We recently reported that genetic deletion of
myeloperoxidase (MPO) alleviates
obesity-related
insulin resistance in mice in vivo. How MPO impairs
insulin sensitivity in adipocytes is poorly characterized. As
hypochlorous acid (HOCl) is a principal
oxidant product generated by MPO, we evaluated the effects of HOCl on
insulin signaling in adipocytes differentiated from 3T3-L1 cells. Exposure of 3T3-L1 adipocytes to exogenous HOCl (200 μmol/l) attenuated
insulin-stimulated
2-deoxyglucose uptake, GLUT4 translocation, and
insulin signals, including
tyrosine phosphorylation of
insulin receptor substrate 1 (IRS1) and phosphorylation of Akt.

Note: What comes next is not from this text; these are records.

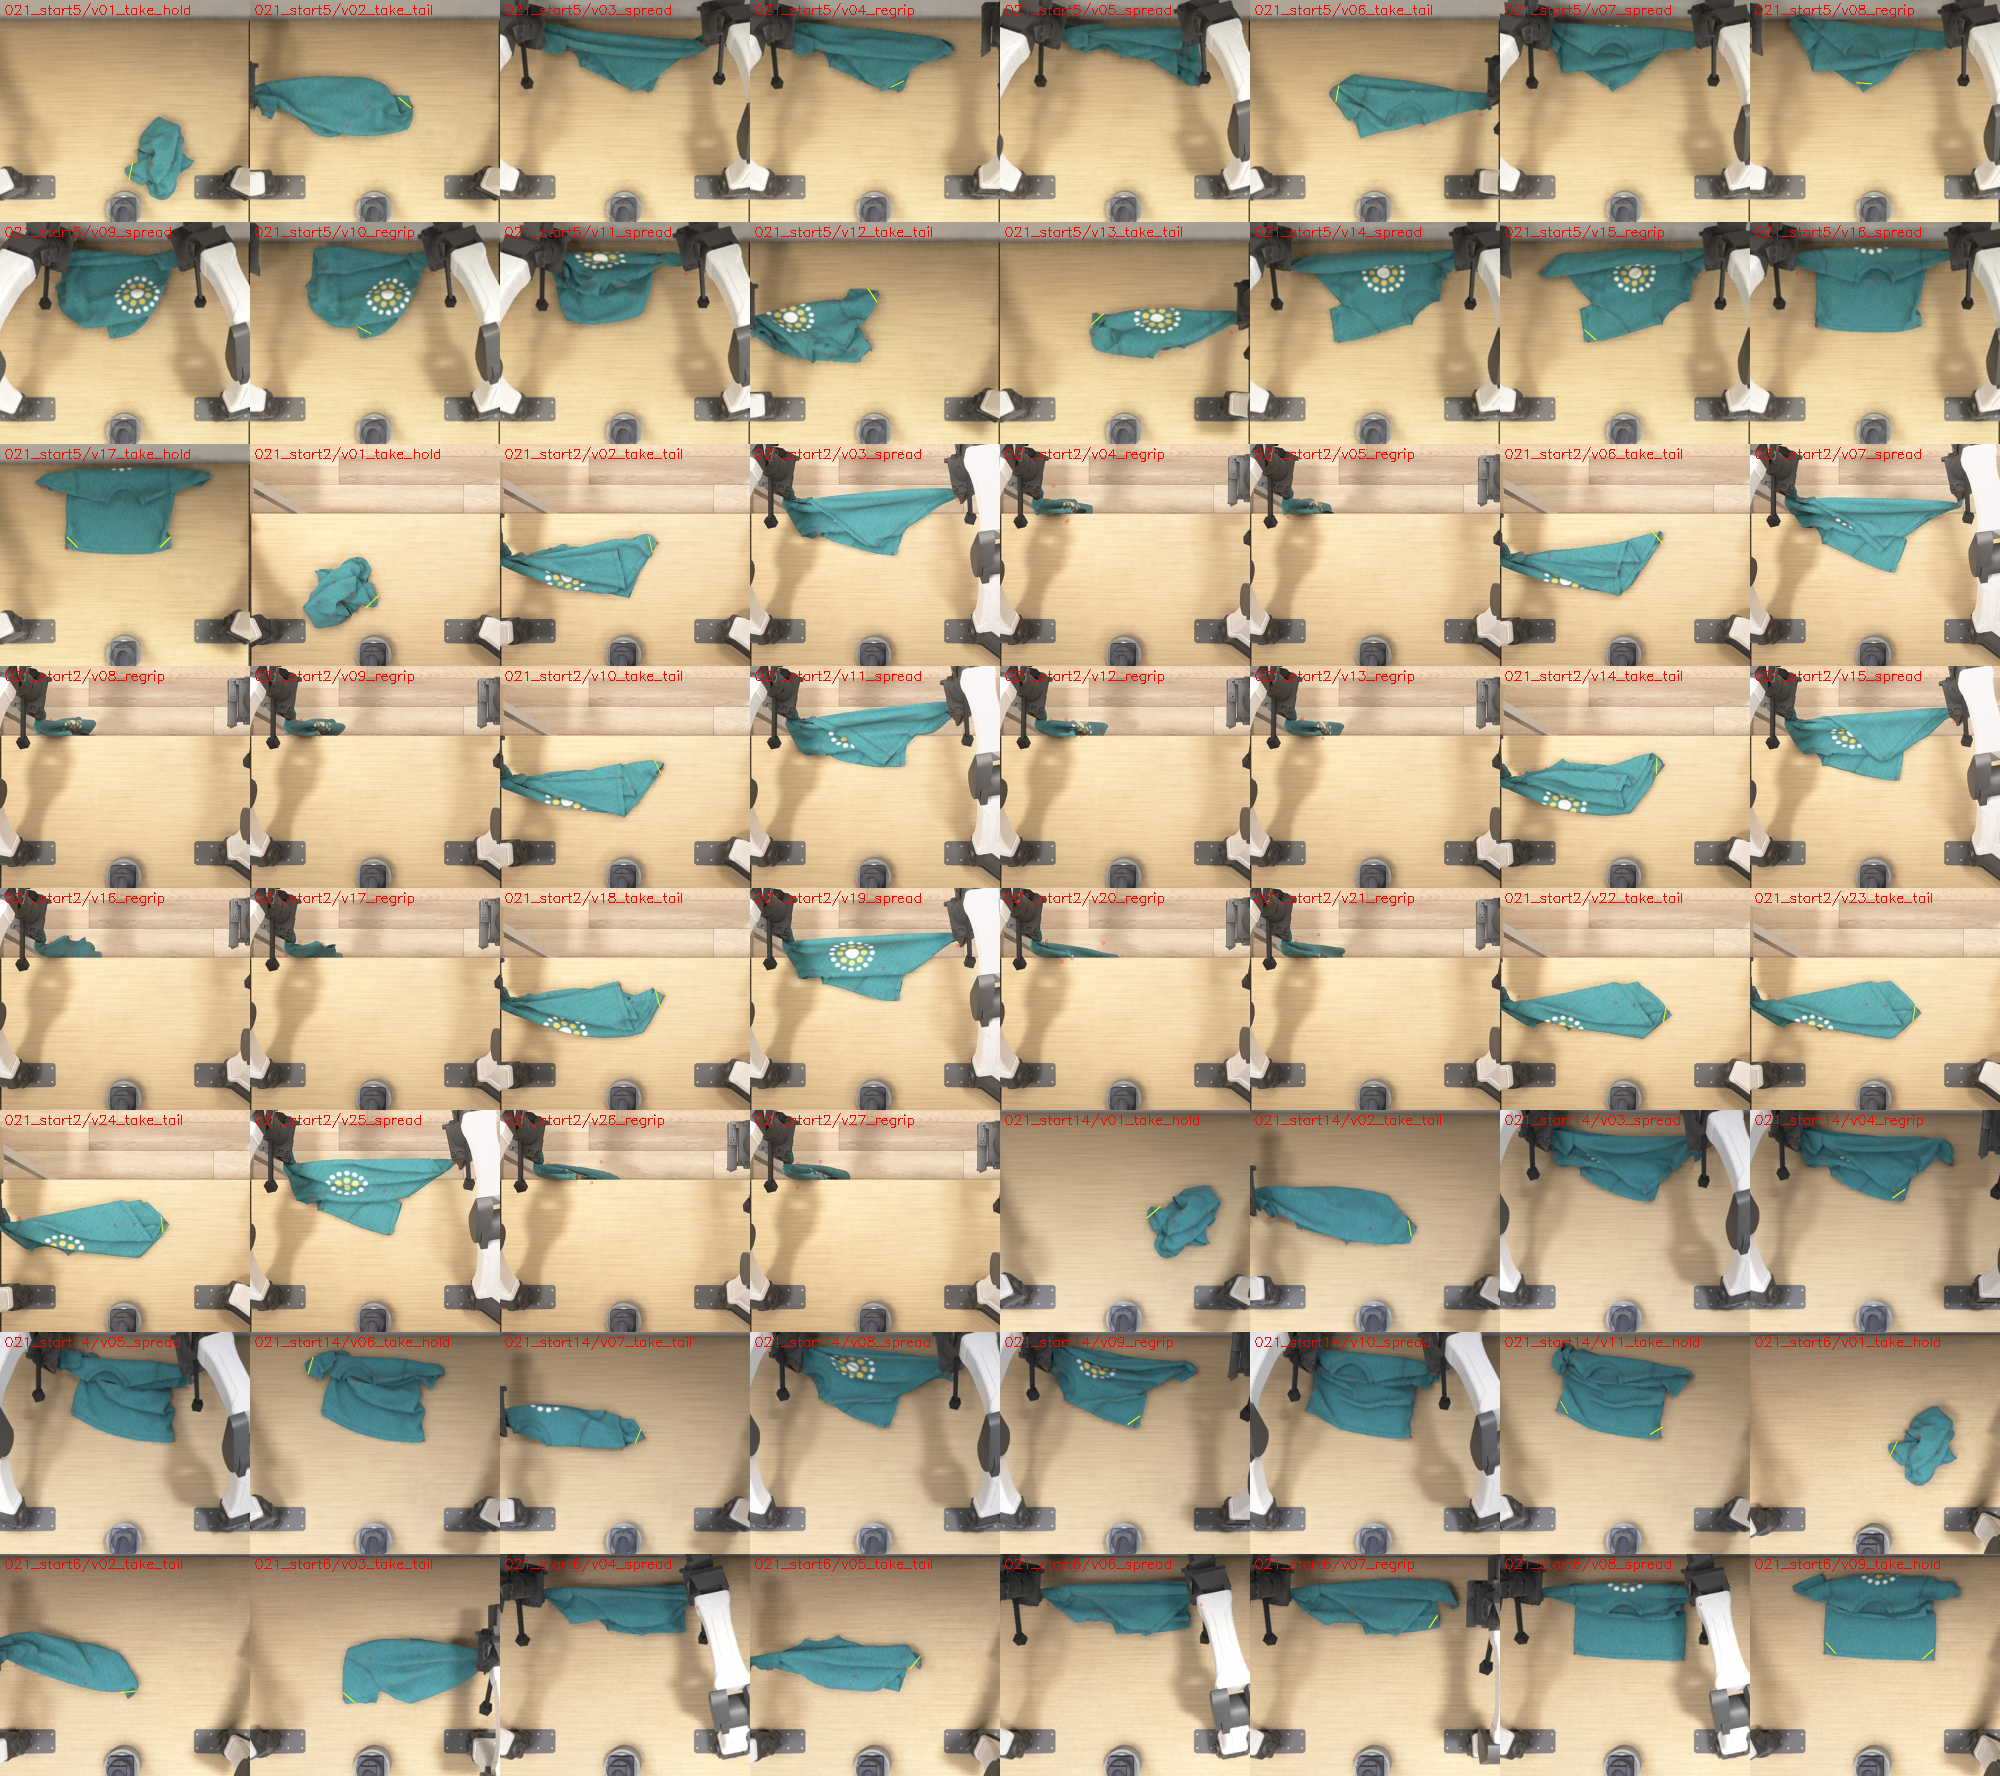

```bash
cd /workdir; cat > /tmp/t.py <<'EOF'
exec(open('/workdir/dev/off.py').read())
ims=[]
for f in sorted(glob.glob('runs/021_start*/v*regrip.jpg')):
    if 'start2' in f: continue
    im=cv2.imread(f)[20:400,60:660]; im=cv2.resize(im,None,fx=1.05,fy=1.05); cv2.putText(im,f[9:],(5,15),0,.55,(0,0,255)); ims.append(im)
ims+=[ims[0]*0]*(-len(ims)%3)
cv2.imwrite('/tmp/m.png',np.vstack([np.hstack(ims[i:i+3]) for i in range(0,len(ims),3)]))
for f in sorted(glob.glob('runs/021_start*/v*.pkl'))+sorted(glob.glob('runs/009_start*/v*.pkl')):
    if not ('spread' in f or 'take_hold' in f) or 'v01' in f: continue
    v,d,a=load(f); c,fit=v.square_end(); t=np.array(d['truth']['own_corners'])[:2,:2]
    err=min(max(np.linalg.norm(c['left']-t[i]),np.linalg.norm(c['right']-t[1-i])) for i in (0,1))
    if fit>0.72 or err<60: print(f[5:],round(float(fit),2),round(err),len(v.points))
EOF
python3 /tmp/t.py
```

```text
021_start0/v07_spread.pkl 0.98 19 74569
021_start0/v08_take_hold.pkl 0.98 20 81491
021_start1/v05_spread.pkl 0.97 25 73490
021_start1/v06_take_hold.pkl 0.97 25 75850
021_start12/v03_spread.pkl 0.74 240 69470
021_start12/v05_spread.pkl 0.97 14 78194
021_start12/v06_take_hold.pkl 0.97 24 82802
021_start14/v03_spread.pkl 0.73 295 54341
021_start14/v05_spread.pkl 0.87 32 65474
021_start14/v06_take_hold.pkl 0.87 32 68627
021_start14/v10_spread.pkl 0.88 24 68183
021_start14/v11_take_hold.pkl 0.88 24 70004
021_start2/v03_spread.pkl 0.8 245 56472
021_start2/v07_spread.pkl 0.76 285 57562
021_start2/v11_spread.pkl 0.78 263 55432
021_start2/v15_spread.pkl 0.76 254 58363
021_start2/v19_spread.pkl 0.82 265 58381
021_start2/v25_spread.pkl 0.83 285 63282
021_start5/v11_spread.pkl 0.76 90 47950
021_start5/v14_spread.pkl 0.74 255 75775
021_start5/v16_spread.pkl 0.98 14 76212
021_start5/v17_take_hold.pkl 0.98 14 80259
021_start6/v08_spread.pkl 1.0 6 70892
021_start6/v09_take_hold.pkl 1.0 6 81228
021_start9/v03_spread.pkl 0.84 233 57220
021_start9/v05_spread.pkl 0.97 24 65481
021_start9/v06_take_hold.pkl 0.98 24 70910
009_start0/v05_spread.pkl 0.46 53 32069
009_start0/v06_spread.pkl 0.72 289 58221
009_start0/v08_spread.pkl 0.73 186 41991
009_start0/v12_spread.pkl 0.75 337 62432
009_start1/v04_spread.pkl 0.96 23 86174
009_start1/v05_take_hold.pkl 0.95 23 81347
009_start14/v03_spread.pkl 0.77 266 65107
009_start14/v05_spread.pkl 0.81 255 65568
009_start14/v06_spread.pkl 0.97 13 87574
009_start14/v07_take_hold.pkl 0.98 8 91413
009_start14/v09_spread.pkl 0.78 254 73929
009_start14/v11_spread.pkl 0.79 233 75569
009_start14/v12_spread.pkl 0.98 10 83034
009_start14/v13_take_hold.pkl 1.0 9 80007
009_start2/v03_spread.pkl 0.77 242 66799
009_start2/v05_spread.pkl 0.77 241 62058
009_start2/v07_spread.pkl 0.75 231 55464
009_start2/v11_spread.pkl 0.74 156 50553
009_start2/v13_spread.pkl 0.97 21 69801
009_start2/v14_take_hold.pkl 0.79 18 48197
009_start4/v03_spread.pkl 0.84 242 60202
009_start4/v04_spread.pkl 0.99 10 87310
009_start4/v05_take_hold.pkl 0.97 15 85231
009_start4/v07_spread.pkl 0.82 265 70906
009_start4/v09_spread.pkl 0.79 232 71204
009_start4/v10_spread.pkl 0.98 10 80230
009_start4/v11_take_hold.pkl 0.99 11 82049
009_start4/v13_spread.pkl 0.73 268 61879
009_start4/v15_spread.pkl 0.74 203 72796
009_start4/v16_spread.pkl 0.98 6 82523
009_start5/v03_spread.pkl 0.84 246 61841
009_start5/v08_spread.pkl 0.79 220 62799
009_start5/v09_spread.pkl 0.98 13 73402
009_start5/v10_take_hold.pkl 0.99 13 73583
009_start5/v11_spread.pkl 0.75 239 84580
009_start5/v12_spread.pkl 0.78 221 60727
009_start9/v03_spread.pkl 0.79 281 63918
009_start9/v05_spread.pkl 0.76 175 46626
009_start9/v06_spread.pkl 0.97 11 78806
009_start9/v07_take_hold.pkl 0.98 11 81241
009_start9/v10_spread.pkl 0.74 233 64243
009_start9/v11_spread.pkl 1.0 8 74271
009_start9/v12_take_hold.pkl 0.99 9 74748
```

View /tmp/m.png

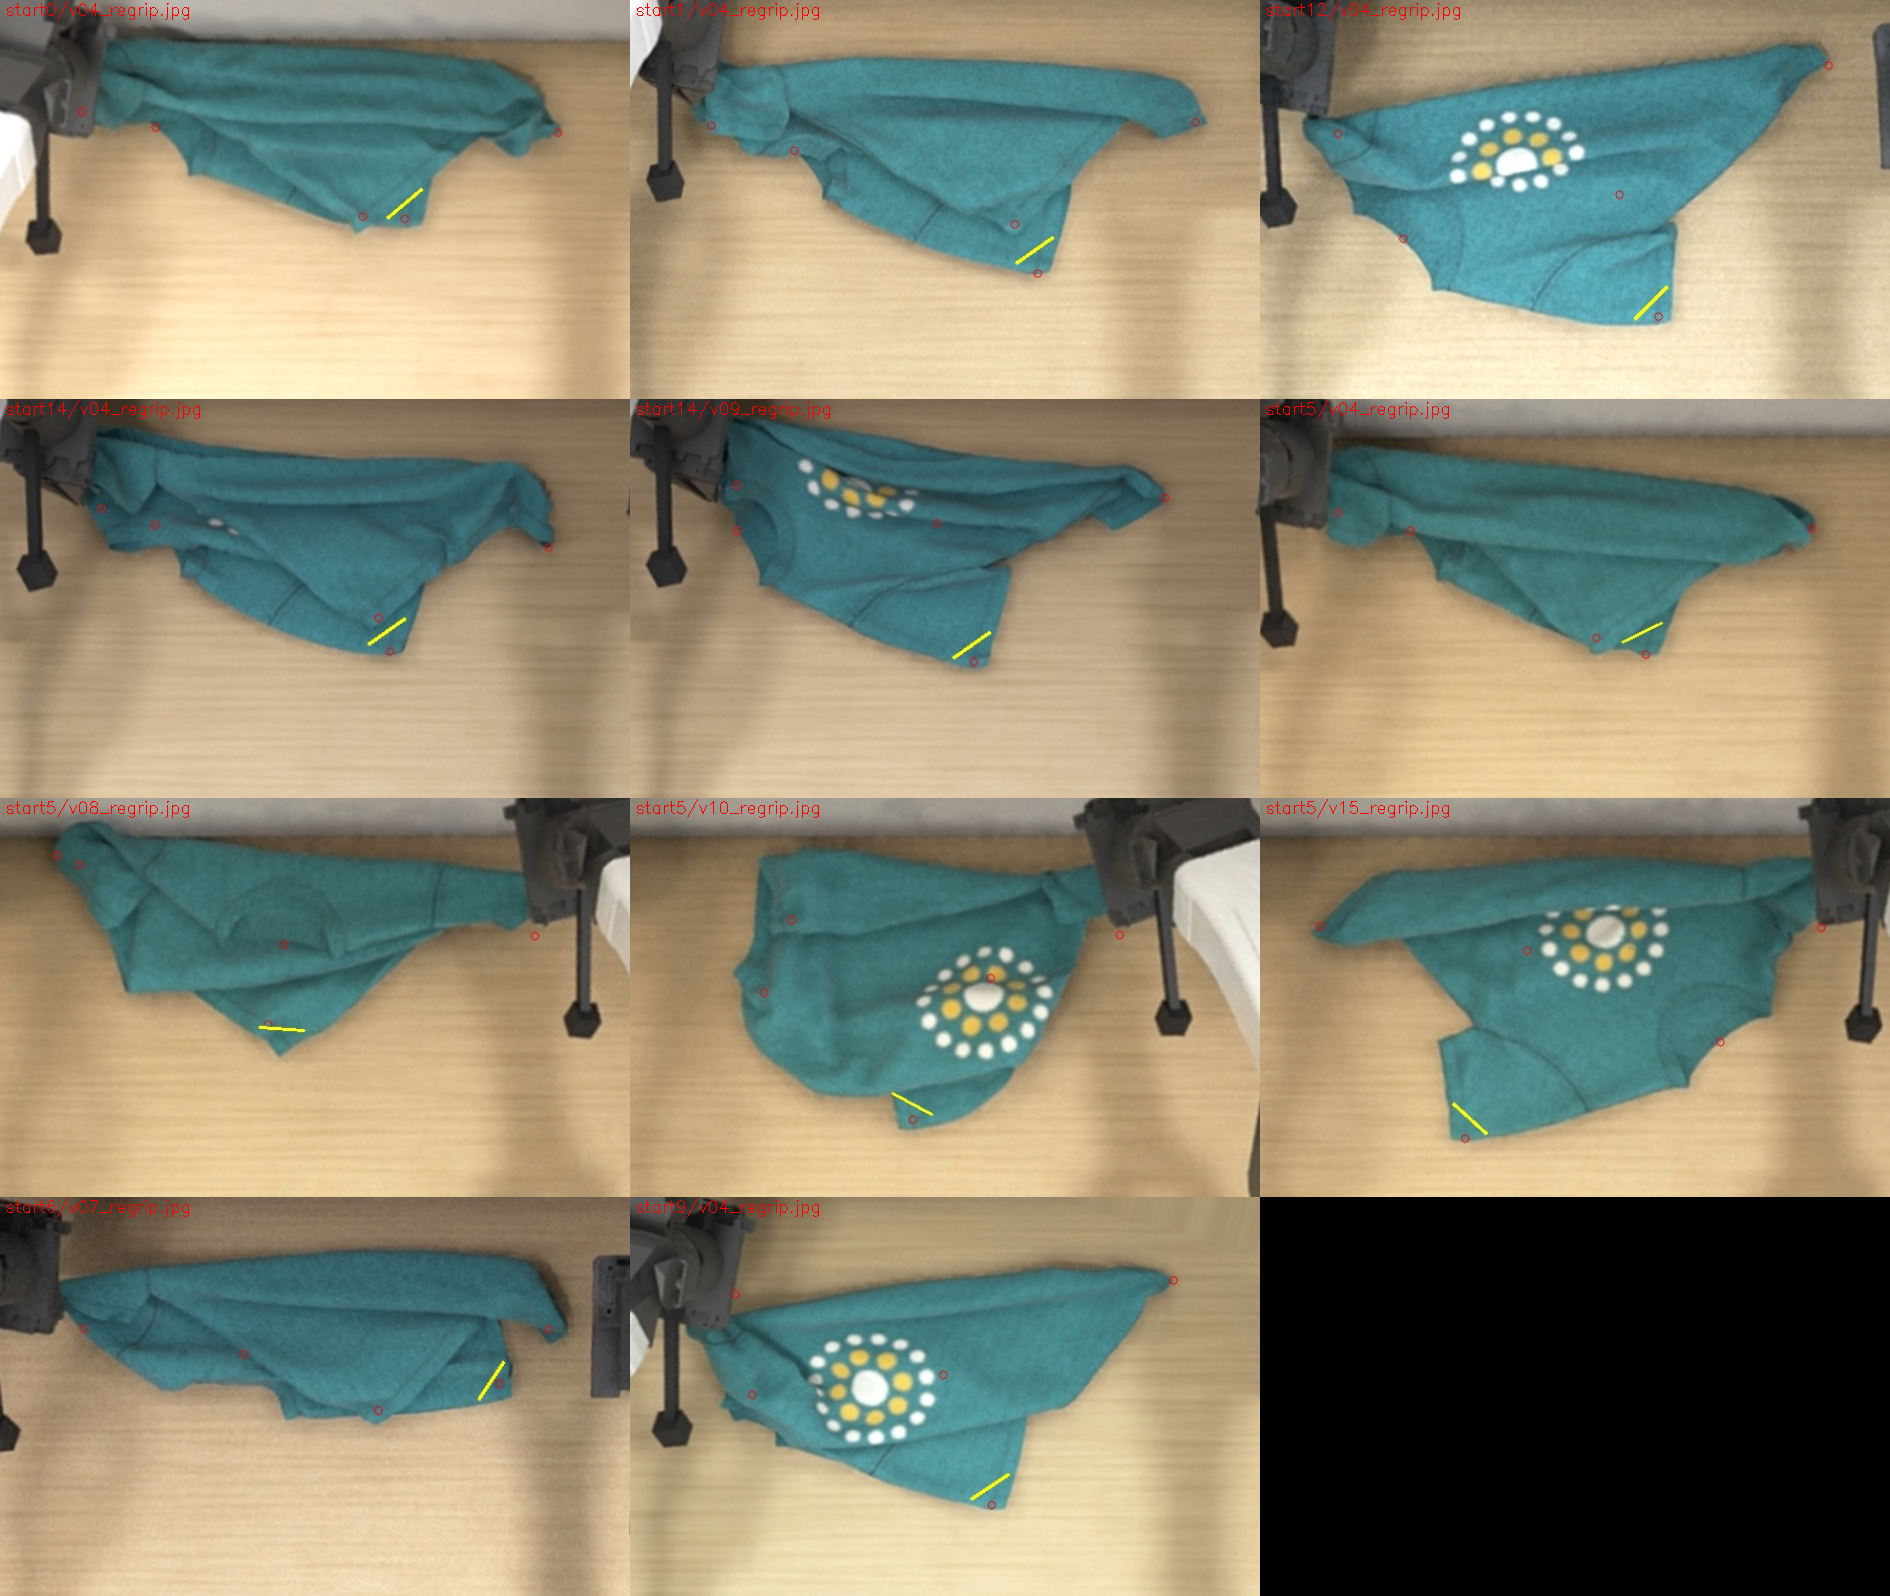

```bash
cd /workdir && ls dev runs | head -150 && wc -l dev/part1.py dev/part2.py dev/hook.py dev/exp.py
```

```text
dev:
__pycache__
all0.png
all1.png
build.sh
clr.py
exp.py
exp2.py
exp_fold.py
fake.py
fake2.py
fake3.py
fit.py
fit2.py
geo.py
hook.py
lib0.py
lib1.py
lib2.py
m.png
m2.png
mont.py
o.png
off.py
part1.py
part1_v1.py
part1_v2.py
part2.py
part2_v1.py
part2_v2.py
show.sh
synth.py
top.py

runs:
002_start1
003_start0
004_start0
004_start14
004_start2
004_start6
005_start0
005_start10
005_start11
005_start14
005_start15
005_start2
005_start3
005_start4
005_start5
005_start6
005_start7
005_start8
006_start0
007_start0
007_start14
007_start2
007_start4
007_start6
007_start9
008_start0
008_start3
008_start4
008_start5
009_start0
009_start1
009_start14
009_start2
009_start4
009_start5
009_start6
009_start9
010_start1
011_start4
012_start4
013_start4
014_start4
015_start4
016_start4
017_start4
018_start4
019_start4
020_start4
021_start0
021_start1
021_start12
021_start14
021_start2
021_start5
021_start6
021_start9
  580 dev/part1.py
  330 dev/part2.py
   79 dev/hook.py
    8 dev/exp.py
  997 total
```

Furthermore, treatment with HOCl induced phosphorylation of IRS1 at
serine 307, inhibitor κB
kinase (IKK), c-Jun NH2-terminal
kinase (JNK), and phosphorylation of PKCθ (PKCθ). In addition, genetic and pharmacological inhibition of IKK and JNK abolished
serine phosphorylation of IRS1 and impairment of
insulin signaling by HOCl. Furthermore, knockdown of PKCθ using
siRNA transfection suppressed phosphorylation of IKK and JNK and consequently attenuated the HOCl-impaired
insulin signaling pathway. Moreover, activation of PKCθ by
peroxynitrite was accompanied by increased phosphorylation of IKK, JNK, and IRS1-serine 307. In contrast, ONOO(-) inhibitors abolished HOCl-induced phosphorylation of PKCθ, IKK, JNK, and IRS1-serine 307, as well as
insulin resistance. Finally, high-fat diet (HFD)-induced
insulin resistance was associated with enhanced phosphorylation of PKCθ, IKK, JNK, and IRS1 at
serine 307 in white adipose tissues from WT mice, all of which were not found in Mpo knockout mice fed HFDs. We conclude that HOCl impairs
insulin signaling pathway by increasing ONOO(-) mediated phosphorylation of PKCθ, resulting in phosphorylation of IKK/JNK and consequent
serine phosphorylation of IRS1 in adipocytes.